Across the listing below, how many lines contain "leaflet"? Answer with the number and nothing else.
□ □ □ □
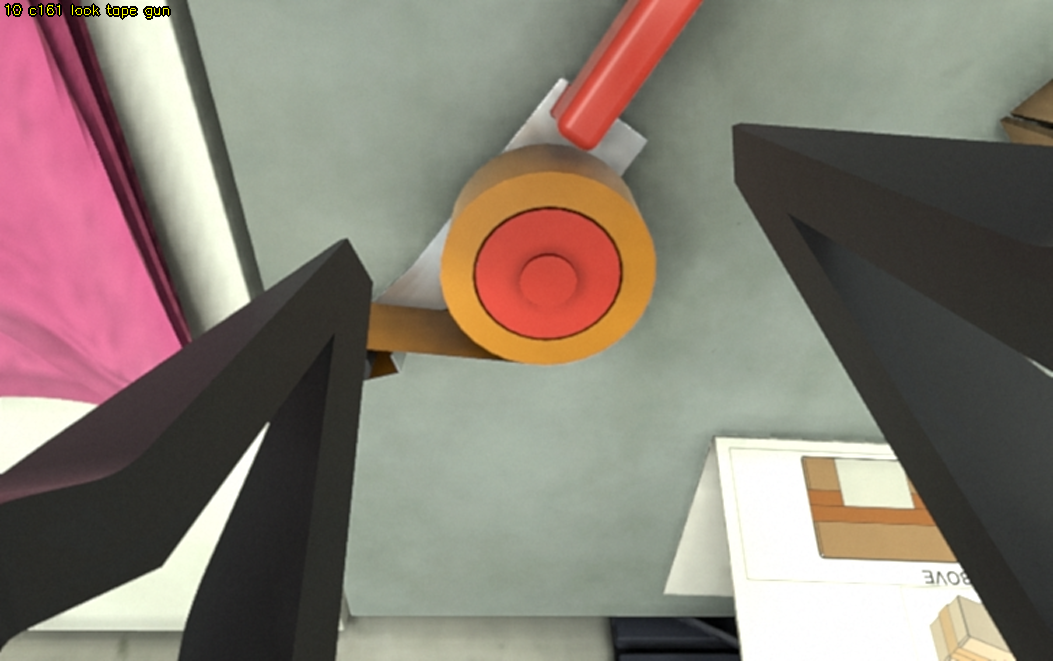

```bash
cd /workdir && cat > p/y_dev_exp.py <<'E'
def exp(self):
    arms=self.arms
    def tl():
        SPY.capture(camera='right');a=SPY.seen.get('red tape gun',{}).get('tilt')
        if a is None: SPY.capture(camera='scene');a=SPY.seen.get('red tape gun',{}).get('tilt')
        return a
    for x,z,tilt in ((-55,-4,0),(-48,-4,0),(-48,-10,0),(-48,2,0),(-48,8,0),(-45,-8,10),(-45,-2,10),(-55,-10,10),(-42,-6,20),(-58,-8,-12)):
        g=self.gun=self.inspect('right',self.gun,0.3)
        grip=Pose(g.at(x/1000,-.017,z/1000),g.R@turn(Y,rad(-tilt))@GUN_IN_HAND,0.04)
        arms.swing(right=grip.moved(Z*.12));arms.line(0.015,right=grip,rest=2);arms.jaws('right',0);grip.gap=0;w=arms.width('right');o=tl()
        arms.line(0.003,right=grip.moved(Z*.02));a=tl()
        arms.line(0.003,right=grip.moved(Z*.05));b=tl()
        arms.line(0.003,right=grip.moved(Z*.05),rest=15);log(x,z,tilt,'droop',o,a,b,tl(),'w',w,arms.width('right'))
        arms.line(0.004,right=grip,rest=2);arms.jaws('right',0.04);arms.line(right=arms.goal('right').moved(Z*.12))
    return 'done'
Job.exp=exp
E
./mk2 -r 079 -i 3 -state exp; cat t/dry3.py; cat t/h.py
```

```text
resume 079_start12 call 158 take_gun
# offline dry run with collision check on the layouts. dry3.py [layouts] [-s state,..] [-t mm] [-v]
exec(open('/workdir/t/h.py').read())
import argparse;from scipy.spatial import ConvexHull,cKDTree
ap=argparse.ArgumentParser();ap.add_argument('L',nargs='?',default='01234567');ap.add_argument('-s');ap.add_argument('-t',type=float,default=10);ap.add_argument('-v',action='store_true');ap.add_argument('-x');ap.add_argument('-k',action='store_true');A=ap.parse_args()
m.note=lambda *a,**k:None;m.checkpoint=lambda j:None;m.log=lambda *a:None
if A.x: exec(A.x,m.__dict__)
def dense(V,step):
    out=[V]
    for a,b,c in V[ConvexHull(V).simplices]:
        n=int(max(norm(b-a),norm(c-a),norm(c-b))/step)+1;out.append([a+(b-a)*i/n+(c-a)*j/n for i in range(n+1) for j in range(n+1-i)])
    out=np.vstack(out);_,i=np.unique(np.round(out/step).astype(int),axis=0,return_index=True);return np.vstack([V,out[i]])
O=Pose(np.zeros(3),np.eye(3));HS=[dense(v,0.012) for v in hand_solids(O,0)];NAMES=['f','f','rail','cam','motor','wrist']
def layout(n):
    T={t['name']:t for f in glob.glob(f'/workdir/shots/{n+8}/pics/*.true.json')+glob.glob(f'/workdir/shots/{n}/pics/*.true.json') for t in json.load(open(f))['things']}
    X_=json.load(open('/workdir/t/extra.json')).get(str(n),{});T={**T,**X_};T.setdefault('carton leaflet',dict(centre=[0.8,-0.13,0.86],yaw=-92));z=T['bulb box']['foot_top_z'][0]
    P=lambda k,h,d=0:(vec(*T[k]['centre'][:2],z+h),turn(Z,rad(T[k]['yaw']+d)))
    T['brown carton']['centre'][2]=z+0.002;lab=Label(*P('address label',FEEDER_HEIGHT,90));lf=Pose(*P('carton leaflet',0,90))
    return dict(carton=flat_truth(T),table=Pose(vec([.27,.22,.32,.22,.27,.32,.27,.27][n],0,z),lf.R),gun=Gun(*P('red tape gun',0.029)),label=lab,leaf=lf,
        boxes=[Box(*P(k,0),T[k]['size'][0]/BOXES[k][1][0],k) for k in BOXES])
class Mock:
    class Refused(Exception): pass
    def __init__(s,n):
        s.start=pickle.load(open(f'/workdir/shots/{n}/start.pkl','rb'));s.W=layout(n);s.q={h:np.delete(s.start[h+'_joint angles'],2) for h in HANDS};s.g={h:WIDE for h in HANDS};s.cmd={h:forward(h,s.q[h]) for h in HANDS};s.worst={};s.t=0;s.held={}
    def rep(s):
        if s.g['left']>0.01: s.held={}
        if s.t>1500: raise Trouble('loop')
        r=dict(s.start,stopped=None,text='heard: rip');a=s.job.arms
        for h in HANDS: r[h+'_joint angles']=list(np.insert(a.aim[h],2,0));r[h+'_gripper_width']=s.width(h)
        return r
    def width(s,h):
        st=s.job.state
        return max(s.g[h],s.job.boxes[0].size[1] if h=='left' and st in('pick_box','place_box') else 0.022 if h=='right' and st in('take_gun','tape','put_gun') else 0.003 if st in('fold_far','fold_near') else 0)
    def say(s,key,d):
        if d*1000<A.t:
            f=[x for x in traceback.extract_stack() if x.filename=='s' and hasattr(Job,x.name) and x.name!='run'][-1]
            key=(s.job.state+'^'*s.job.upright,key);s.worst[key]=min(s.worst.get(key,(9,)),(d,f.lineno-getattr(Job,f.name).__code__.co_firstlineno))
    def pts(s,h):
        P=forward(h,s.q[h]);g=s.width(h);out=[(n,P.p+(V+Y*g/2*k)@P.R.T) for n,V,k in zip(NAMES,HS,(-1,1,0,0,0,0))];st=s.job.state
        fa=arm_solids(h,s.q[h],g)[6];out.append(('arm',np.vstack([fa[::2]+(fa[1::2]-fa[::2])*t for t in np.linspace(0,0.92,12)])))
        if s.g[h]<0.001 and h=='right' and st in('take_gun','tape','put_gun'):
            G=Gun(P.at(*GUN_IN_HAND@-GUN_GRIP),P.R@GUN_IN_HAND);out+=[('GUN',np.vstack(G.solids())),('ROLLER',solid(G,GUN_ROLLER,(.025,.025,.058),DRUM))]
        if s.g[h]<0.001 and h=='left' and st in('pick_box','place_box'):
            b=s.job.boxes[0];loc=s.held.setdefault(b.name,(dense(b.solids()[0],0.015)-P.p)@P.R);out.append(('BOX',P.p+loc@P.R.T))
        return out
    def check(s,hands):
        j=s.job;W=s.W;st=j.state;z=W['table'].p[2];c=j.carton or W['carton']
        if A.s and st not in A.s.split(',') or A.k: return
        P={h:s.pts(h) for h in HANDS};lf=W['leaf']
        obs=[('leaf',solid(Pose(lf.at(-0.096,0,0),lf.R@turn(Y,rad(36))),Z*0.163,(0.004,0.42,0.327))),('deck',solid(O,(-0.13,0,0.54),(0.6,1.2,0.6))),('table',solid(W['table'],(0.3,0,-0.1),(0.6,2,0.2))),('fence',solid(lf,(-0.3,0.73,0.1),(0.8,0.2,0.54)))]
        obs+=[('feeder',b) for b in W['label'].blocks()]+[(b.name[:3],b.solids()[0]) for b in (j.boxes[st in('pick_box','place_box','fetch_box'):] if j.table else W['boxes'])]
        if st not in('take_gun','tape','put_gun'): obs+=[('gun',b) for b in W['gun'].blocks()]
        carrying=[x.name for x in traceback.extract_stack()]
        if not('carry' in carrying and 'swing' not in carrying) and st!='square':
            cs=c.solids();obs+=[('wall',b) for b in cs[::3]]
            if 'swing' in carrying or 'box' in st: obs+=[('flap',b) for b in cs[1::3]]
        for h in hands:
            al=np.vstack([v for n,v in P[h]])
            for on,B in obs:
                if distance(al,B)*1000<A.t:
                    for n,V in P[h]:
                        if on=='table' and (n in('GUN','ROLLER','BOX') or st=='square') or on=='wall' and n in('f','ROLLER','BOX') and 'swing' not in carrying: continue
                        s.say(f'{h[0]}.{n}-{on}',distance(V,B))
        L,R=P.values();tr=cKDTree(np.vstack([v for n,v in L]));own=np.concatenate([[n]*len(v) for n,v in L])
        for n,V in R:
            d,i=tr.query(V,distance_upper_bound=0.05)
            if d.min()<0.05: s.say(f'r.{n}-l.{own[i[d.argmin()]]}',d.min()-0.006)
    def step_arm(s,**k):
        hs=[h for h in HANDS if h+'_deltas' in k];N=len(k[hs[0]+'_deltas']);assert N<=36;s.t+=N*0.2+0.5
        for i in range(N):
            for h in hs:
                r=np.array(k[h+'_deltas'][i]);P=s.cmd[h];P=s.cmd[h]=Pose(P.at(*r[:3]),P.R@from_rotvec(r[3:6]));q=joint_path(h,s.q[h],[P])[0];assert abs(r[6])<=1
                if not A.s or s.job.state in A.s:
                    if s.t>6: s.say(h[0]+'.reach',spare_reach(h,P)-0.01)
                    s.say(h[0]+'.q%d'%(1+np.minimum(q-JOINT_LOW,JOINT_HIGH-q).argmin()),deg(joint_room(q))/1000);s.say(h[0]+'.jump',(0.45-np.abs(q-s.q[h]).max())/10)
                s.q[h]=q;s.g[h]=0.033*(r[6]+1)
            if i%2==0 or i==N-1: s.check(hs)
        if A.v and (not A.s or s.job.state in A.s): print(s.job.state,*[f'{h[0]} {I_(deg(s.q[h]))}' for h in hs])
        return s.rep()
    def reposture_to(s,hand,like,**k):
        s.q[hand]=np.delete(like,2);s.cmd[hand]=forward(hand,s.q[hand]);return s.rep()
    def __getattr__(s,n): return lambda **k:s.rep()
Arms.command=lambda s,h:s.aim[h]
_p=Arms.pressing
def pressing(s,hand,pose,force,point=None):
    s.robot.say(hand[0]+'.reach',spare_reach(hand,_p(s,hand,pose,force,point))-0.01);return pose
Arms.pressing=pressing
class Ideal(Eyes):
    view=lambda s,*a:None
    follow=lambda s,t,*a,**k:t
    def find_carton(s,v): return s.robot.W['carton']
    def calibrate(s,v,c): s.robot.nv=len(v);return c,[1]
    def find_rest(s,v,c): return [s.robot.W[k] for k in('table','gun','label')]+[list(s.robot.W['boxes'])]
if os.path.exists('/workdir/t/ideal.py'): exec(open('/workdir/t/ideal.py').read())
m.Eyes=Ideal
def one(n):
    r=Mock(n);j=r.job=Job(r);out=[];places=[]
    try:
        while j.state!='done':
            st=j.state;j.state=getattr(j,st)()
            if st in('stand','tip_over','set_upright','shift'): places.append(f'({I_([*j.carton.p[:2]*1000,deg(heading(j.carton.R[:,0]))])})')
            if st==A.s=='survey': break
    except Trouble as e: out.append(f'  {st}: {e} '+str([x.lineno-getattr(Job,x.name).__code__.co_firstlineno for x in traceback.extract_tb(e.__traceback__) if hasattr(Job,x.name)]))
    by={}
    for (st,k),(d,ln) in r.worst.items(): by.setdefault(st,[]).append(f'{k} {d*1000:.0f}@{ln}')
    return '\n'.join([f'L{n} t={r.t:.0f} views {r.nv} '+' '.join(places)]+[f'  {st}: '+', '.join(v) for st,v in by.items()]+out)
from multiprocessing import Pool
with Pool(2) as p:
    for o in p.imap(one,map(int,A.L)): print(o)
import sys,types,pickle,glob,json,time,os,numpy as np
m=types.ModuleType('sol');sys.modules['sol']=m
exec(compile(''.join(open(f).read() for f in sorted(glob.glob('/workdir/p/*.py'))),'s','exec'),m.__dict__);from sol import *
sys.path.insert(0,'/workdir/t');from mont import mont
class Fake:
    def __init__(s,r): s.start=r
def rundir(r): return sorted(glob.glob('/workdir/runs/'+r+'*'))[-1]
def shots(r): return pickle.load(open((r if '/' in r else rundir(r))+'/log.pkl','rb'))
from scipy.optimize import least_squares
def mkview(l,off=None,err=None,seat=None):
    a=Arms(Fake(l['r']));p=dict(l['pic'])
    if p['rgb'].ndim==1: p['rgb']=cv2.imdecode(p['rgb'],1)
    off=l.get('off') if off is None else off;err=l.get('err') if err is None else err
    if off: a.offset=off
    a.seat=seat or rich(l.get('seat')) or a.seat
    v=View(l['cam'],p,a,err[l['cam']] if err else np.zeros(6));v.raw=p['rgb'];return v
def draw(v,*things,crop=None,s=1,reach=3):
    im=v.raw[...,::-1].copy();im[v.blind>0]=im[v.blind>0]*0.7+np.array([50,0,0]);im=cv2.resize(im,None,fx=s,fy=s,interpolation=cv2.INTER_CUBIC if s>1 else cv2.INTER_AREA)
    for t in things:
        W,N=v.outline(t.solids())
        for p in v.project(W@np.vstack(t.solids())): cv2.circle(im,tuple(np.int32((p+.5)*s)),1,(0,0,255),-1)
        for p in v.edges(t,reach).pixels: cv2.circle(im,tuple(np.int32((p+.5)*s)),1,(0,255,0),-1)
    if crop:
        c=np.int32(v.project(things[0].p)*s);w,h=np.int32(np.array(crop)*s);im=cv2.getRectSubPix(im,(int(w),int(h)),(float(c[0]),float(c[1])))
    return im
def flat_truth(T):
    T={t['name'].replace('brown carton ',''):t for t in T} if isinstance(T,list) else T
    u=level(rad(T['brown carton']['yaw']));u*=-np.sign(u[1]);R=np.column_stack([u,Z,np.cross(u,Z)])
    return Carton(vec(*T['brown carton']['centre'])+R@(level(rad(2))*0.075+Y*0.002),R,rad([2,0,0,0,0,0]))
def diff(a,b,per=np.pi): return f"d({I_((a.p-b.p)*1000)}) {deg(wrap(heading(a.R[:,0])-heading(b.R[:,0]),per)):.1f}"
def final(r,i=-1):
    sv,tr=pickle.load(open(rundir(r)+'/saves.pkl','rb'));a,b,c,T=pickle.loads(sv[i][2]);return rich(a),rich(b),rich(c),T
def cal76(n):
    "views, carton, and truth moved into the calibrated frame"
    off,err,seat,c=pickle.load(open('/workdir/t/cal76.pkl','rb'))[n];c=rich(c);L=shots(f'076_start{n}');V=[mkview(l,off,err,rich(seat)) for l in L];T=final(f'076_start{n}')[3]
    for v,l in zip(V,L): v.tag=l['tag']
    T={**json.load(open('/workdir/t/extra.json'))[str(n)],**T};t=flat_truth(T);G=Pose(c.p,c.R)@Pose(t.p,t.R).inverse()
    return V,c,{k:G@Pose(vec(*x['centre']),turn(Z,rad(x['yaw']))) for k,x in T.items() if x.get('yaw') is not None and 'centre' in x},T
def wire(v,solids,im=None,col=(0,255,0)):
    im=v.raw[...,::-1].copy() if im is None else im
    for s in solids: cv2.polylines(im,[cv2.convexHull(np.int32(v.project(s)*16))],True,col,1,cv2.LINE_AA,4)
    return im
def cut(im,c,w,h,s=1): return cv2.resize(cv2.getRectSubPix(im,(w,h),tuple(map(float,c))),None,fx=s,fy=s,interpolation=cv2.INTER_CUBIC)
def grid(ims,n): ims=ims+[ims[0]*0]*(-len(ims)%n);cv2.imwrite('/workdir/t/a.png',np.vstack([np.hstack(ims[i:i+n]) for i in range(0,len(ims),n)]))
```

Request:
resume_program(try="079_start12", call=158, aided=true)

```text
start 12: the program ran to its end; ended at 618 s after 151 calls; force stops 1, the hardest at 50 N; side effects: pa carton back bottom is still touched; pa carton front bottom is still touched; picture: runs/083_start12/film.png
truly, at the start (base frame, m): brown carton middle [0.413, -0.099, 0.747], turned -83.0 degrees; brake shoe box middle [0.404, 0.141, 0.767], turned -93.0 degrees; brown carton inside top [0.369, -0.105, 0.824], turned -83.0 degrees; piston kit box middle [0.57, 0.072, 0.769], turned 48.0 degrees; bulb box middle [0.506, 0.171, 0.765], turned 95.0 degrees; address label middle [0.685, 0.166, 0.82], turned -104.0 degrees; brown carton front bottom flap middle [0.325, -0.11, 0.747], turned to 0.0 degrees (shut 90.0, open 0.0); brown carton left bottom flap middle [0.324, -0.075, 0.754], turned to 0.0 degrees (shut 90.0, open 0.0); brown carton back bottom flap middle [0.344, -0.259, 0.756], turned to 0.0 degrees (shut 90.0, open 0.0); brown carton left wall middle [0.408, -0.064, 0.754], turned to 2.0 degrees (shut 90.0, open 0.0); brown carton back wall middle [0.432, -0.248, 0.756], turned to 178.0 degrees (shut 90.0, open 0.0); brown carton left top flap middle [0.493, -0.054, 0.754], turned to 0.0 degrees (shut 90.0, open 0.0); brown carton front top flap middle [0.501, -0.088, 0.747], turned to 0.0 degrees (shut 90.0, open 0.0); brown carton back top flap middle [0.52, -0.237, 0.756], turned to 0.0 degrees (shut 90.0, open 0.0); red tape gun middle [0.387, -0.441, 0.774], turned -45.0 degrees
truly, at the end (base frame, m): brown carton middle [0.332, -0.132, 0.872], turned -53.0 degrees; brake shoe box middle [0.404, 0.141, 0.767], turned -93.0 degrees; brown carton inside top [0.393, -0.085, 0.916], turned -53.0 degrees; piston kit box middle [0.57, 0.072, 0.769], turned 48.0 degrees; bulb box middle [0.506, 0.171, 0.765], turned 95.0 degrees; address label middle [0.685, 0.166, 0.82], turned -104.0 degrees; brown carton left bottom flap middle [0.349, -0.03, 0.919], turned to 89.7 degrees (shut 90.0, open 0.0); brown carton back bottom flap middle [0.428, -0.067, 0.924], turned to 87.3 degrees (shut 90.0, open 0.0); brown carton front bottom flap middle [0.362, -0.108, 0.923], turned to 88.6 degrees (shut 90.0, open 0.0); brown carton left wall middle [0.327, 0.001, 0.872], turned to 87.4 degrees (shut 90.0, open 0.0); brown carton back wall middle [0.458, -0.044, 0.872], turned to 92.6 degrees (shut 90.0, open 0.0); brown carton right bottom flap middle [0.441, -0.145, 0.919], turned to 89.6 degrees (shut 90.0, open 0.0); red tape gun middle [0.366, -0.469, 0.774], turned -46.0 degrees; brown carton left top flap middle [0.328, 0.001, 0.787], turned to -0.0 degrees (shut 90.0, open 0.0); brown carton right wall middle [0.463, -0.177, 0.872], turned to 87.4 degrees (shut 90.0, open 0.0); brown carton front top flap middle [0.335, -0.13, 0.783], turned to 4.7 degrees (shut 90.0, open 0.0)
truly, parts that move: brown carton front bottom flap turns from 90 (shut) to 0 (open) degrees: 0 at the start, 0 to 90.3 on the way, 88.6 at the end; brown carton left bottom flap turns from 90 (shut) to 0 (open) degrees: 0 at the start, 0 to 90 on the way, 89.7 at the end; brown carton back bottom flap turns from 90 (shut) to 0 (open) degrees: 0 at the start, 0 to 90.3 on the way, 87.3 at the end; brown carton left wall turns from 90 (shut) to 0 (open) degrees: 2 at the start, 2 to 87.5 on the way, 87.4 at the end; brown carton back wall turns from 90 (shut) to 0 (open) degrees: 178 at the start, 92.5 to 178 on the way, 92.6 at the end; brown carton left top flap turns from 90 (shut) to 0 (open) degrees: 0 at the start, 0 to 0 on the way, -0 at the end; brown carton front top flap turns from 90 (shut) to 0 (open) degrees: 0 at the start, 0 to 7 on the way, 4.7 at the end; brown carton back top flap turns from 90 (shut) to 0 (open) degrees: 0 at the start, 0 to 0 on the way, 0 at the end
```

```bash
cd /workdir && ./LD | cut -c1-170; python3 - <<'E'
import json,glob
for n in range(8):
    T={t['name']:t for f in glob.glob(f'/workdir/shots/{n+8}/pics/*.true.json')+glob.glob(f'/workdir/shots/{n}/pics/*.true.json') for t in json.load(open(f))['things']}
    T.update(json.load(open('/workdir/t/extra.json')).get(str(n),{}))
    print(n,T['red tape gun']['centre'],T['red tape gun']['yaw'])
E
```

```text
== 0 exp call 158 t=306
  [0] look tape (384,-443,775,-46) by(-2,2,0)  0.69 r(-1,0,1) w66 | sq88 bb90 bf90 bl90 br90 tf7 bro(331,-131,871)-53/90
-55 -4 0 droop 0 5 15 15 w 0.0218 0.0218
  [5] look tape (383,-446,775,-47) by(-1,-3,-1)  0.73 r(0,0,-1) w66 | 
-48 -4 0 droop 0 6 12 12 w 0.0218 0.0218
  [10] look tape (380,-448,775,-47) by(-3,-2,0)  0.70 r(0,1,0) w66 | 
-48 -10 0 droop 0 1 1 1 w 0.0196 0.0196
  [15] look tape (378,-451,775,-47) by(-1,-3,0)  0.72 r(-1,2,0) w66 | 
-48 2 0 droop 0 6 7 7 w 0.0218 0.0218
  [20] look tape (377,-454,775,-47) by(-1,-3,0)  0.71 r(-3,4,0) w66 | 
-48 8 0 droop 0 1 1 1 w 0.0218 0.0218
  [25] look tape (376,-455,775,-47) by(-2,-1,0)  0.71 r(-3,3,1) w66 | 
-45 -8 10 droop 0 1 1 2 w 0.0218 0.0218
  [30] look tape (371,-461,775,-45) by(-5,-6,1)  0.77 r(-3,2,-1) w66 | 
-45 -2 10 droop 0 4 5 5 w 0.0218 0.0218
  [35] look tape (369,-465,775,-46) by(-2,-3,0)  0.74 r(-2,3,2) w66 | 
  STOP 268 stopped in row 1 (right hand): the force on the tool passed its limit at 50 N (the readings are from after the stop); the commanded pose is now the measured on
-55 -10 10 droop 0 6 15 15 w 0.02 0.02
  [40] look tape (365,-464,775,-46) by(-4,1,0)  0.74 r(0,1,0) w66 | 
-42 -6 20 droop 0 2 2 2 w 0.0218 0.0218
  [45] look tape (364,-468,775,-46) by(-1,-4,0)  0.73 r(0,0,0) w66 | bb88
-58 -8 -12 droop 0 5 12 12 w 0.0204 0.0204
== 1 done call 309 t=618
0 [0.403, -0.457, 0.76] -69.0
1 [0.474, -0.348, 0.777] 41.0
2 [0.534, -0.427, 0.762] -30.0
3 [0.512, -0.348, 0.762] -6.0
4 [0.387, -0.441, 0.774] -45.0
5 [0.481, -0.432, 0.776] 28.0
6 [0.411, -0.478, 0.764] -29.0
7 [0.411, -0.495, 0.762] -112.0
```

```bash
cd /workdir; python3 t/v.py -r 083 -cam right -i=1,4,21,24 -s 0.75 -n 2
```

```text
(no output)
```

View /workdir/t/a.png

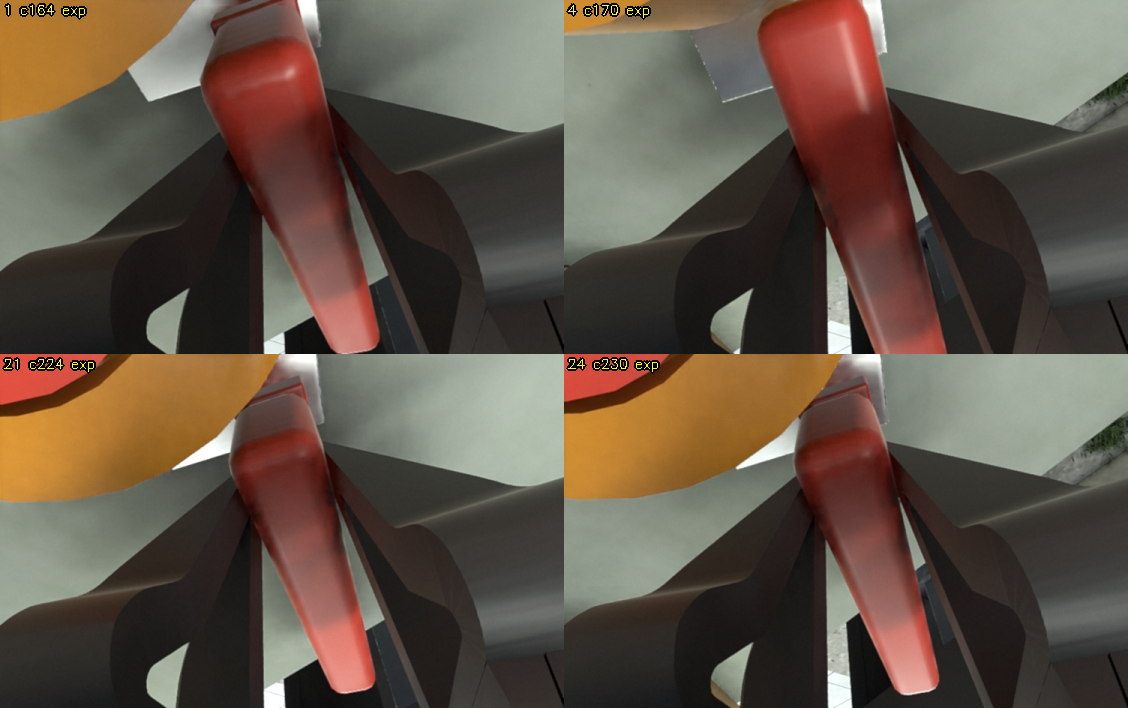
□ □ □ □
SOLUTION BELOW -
2